TV Koha
- Country: Albania
- Headquarters: Tirana

Programming
- Language: Albanian

Ownership
- Owner: Media 99 sh.a.

History
- Launched: 1998
- Founder: Nikollë Lesi

Availability

Terrestrial
- Analog: PAL UHF 50

= TV Koha =

Albanian television channel

TV Koha was an Albanian private television channel based in Tirana, active from 1998. The broadcaster was founded by the publishers of newspaper Koha Jonë and became known for its mix of news, talk shows, entertainment programming and foreign films.

==History==
TV Koha was launched in 1998 as part of the expansion of the "Koha Jonë" media group. The station entered the market during a period of rapid growth in private broadcasting, following the end of the state monopoly previously held by RTSH.

The channel initially operated as a general entertainment and information broadcaster. In its early years, TV Koha gained popularity for airing a large number of foreign films and television series, especially during evening programming.

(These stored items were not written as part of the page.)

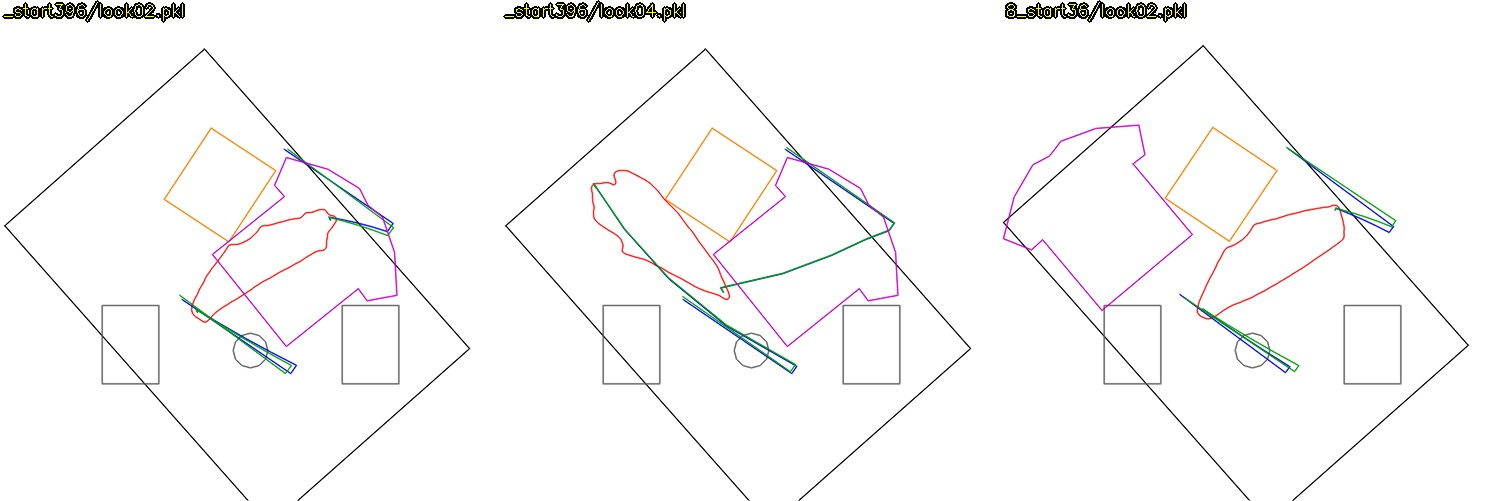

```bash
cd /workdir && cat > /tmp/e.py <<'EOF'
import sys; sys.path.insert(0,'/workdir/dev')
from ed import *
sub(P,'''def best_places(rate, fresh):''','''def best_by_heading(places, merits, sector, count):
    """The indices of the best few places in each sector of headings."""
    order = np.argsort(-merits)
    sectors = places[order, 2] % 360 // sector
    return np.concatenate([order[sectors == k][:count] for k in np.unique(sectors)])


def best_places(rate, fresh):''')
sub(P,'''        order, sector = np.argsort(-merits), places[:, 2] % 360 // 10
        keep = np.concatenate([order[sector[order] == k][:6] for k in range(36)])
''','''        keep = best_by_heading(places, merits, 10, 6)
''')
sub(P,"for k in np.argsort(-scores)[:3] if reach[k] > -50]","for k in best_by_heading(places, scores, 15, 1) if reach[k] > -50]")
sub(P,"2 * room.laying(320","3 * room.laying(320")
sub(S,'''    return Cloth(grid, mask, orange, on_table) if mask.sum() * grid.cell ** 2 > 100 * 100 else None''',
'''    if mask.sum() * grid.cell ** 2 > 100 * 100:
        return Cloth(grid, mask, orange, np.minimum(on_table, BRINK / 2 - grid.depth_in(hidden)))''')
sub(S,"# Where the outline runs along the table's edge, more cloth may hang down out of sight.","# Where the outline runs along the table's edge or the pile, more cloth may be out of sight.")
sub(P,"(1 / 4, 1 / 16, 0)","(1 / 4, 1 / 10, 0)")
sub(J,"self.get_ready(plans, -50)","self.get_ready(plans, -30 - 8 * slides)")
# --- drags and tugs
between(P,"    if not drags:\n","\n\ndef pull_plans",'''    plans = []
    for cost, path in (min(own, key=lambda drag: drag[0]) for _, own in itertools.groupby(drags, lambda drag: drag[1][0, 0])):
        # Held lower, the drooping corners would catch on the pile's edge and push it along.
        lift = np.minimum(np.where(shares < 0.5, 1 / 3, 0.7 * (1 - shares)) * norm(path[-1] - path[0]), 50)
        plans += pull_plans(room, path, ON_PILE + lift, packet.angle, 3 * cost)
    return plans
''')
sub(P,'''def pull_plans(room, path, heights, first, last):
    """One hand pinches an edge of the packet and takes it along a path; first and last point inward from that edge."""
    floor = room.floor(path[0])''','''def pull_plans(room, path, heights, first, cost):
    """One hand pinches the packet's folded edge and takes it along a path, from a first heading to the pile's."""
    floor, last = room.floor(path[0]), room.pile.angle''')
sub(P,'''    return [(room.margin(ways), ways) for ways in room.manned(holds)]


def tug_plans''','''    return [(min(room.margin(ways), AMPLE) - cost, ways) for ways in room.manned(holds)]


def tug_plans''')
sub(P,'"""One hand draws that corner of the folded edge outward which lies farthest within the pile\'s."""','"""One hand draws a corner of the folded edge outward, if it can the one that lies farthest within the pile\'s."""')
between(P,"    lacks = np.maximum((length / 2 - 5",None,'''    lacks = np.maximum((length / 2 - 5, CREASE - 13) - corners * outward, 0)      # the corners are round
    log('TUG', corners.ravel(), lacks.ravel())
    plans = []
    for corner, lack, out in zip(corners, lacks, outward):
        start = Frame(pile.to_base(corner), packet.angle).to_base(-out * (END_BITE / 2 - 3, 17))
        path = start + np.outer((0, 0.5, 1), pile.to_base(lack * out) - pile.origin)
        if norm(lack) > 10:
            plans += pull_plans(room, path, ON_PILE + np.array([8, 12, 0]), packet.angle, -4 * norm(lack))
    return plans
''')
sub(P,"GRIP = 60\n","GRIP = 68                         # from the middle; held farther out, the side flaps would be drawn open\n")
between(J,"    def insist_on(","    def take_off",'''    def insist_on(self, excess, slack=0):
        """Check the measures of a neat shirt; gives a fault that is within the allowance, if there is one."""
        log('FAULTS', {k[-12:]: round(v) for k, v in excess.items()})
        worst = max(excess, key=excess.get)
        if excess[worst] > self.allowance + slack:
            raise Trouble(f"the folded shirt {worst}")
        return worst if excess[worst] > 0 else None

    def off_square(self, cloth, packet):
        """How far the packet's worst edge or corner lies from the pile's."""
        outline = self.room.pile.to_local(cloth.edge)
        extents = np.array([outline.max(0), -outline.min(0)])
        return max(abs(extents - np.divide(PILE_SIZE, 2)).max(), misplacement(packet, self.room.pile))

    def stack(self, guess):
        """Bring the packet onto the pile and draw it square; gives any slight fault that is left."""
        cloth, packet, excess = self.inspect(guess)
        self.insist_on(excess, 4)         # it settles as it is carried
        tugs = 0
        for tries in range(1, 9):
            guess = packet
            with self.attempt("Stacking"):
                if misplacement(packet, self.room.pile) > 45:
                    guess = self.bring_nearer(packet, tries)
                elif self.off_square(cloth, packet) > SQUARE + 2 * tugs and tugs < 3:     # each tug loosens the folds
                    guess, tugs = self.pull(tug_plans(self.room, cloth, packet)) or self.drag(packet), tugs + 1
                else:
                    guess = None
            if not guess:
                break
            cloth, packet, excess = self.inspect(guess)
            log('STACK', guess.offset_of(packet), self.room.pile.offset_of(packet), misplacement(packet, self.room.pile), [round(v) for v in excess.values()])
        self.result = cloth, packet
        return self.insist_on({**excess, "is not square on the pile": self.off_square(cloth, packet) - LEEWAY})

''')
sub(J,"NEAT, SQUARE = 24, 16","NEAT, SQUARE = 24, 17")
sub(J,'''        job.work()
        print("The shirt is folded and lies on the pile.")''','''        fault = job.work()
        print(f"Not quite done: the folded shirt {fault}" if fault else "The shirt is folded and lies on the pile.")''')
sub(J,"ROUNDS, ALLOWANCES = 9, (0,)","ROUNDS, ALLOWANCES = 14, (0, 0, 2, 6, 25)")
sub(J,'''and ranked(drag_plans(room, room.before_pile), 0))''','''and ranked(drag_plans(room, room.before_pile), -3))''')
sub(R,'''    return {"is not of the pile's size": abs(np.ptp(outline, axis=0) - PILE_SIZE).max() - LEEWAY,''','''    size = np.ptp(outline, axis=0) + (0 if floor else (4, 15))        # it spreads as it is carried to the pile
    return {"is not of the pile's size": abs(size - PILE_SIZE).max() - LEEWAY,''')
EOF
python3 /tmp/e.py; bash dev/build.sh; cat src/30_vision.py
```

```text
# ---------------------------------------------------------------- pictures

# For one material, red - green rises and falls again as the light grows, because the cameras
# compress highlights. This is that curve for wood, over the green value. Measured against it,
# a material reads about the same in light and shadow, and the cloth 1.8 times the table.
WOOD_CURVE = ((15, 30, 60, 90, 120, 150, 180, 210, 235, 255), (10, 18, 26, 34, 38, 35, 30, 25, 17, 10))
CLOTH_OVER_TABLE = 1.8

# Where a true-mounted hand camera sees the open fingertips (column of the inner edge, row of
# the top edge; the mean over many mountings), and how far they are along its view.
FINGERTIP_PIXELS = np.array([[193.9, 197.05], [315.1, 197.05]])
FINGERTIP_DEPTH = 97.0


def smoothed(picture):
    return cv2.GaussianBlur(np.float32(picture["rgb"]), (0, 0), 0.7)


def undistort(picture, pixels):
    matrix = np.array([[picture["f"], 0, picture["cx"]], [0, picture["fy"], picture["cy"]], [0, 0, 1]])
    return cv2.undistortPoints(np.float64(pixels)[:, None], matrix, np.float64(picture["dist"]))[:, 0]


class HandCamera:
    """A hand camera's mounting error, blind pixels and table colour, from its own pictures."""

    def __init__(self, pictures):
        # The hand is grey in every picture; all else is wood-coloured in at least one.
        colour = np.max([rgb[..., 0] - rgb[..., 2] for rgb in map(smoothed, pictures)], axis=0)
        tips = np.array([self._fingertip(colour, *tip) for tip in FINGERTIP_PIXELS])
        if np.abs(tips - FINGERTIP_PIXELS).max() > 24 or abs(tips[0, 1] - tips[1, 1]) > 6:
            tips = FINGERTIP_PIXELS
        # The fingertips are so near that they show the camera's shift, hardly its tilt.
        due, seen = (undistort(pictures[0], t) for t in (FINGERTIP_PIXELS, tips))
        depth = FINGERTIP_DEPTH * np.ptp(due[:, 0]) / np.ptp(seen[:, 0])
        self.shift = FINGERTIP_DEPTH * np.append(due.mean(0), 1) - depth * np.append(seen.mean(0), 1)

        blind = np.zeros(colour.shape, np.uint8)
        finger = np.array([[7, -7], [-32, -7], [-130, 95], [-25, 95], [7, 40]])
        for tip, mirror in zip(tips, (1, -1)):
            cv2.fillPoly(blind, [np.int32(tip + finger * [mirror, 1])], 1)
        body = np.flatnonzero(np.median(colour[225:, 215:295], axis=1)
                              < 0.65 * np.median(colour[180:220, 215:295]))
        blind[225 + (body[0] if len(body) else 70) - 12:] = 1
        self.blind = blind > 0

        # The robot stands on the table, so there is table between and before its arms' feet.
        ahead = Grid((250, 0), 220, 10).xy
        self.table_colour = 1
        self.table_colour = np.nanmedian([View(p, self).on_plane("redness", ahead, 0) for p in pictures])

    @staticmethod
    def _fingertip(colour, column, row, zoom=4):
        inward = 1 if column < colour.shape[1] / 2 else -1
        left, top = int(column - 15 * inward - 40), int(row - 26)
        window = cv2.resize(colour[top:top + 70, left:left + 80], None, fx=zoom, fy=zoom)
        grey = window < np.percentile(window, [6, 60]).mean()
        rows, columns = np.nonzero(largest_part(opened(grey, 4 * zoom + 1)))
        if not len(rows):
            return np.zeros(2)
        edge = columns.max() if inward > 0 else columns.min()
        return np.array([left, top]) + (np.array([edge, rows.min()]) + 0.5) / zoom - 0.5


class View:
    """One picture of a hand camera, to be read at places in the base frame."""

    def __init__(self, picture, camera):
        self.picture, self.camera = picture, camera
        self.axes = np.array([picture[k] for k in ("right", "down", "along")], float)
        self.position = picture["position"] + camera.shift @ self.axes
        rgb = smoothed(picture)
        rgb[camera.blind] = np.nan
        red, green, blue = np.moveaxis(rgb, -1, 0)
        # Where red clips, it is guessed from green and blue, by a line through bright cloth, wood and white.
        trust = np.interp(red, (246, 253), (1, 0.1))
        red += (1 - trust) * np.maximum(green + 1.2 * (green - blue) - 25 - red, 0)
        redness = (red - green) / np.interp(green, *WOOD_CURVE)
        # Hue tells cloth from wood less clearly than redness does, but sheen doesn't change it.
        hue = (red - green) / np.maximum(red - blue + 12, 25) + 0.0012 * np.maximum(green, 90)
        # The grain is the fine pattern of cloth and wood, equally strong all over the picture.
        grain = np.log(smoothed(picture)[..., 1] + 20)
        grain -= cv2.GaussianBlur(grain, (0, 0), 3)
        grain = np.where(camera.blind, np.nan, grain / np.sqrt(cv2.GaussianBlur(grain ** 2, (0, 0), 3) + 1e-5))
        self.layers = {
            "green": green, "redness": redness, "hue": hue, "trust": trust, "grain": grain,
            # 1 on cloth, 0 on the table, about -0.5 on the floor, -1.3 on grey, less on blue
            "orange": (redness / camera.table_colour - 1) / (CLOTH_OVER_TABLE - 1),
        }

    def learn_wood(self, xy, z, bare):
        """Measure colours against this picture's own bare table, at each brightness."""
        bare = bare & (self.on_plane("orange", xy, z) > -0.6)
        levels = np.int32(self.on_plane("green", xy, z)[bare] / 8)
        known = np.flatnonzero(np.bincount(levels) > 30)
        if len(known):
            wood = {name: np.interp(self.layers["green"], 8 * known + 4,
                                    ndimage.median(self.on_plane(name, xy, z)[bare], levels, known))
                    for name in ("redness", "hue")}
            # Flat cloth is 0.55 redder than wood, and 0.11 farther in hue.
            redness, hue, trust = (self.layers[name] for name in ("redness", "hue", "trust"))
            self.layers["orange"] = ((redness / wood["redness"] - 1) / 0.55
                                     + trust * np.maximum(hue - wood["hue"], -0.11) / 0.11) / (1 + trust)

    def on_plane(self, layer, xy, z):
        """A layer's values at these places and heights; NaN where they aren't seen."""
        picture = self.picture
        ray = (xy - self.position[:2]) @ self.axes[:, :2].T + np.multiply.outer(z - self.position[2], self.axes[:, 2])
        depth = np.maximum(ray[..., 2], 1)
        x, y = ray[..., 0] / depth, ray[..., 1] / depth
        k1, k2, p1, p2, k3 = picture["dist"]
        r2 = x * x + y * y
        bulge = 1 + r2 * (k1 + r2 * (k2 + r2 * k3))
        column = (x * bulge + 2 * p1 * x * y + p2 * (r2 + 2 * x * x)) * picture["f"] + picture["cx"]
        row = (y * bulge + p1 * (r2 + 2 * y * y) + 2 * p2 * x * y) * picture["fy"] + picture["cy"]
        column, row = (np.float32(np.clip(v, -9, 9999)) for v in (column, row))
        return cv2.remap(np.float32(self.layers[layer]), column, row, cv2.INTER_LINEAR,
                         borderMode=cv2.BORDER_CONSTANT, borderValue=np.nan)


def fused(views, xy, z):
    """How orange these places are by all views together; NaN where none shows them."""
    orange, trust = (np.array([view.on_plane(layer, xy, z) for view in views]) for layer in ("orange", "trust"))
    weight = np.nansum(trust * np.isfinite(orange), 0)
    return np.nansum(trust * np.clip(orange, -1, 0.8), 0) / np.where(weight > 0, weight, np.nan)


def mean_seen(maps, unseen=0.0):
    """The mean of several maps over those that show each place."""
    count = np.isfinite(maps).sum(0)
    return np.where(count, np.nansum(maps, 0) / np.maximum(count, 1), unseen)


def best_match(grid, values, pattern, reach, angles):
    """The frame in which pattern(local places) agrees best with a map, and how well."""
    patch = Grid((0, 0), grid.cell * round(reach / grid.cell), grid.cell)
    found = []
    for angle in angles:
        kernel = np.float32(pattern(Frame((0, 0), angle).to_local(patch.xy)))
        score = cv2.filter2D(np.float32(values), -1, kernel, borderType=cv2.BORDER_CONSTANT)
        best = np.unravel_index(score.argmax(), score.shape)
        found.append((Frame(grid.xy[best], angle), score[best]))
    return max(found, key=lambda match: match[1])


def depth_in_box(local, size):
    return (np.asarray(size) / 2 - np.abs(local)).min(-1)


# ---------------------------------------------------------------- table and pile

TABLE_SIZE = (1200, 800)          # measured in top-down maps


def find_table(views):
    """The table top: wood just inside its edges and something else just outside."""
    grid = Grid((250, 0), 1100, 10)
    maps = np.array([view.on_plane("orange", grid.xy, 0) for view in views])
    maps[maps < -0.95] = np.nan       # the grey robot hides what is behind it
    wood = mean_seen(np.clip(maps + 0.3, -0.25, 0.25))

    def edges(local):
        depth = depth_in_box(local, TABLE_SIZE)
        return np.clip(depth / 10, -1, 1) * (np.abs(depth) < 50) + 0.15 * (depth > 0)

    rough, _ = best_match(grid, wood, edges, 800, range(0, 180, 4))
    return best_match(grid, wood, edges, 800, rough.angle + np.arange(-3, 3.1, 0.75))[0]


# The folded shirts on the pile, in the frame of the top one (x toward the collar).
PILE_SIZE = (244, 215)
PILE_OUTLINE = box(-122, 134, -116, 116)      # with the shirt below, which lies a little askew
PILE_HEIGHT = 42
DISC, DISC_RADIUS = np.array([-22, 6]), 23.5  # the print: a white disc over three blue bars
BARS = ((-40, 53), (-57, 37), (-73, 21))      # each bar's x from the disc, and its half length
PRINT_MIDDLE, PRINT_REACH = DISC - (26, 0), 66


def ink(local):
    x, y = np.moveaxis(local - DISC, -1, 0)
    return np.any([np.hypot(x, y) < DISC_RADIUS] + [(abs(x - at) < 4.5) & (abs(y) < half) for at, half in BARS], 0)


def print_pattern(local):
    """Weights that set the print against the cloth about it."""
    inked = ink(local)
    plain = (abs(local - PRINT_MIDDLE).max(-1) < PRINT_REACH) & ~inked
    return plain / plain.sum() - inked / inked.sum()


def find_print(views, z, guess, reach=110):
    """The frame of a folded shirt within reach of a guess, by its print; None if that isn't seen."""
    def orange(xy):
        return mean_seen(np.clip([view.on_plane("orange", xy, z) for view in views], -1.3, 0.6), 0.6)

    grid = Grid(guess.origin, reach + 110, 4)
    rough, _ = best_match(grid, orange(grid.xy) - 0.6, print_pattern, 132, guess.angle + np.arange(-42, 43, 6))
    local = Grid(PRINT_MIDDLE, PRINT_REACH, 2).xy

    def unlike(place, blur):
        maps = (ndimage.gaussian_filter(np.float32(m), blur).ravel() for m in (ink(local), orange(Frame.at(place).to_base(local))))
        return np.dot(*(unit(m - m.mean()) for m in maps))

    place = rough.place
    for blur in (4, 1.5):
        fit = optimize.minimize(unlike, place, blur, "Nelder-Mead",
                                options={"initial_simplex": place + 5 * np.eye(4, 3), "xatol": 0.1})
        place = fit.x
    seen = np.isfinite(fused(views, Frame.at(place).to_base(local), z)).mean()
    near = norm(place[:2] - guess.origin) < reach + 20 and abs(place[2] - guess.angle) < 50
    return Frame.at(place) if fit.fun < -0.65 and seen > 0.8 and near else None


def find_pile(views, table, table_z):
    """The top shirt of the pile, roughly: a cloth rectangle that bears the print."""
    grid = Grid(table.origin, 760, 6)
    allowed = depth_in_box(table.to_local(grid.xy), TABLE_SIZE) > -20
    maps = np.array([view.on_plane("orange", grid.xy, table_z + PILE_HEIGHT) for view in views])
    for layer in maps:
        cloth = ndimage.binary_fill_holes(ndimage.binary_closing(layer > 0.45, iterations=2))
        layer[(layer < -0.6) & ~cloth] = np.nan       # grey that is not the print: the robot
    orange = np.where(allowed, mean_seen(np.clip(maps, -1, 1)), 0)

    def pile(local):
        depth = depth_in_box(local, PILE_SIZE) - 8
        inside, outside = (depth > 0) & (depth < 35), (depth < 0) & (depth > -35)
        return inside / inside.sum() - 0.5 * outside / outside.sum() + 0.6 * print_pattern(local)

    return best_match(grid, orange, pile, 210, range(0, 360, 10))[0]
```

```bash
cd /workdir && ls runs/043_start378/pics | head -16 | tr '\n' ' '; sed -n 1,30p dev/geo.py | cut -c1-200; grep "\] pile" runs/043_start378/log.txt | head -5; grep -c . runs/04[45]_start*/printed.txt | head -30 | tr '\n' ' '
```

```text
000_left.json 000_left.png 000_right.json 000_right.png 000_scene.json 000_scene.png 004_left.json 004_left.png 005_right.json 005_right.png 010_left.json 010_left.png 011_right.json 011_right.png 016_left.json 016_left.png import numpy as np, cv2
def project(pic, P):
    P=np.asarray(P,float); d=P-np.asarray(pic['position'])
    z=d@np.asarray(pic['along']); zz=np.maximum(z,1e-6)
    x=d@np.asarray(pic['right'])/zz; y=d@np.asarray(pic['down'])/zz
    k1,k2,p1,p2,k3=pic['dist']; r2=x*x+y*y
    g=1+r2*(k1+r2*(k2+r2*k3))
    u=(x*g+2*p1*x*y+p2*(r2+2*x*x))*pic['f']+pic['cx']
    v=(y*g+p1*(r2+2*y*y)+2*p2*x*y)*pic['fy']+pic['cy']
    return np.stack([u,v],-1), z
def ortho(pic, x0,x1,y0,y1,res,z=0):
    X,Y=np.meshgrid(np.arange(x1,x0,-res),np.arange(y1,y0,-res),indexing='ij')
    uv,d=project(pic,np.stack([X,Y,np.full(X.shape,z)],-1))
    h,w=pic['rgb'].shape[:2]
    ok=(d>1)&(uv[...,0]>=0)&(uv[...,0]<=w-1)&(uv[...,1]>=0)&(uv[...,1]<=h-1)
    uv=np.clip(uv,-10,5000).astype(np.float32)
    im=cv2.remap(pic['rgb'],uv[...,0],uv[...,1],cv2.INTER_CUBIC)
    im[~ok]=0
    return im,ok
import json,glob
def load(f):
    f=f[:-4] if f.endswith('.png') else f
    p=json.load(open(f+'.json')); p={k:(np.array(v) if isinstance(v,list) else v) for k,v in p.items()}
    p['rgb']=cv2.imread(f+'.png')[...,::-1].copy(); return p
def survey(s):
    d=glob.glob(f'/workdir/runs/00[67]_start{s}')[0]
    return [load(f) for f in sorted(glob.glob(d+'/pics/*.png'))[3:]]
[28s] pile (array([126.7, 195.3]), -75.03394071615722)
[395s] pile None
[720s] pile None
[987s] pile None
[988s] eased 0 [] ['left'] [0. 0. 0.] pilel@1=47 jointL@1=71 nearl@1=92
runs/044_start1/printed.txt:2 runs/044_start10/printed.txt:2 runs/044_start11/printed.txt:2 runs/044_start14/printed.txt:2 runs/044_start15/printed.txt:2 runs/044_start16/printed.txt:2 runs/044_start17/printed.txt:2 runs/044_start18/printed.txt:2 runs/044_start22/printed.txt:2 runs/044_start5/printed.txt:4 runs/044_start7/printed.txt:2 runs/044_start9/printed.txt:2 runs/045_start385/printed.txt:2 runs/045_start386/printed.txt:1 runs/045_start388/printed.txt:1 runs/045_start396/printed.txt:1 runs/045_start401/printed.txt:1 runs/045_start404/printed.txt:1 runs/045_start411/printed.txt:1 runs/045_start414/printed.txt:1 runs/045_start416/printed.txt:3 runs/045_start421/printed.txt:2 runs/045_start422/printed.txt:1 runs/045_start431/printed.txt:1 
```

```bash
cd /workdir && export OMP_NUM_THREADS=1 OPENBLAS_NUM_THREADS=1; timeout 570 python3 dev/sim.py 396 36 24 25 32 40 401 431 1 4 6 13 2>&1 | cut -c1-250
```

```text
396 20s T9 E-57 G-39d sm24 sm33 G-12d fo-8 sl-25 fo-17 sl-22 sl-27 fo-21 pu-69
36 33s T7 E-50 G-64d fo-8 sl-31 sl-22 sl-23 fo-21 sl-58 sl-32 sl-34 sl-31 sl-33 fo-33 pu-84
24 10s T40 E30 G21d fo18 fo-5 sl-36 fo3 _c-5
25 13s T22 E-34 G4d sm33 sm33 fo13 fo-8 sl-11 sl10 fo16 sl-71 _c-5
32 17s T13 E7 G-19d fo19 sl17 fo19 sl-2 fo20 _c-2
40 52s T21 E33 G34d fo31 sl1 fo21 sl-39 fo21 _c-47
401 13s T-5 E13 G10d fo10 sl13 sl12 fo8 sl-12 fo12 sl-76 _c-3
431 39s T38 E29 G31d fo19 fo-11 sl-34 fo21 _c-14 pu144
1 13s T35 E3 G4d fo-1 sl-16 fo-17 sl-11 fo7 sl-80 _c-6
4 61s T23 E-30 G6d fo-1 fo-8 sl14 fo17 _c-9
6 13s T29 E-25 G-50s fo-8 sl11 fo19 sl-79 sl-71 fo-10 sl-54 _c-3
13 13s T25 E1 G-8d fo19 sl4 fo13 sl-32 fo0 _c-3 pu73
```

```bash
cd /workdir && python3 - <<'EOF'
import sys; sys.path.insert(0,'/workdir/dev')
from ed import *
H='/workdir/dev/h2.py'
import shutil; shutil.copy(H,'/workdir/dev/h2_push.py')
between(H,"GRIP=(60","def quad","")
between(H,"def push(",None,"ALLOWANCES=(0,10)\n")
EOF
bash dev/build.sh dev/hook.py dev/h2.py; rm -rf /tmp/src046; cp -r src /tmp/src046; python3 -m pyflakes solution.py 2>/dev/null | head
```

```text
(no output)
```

It also produced talk shows and current affairs programs aimed at Albanian audiences. Among its most-watched programs were Koha Juaj and Fokus, hosted by journalist Robert Papa.

In 2003, the television station was acquired by a group of businessmen who invested in upgrading its technical infrastructure and production quality. The broadcaster subsequently expanded its programming and increased its presence in the Albanian television market.

Several Albanian media personalities and producers worked at TV Koha during the early stages of their careers. Television producer Olsa Muhameti, later known for creating entertainment programs in Albania and Kosovo, previously worked as a journalist at the station.

TV Koha ceased operations in 2014 after more than fifteen years on air.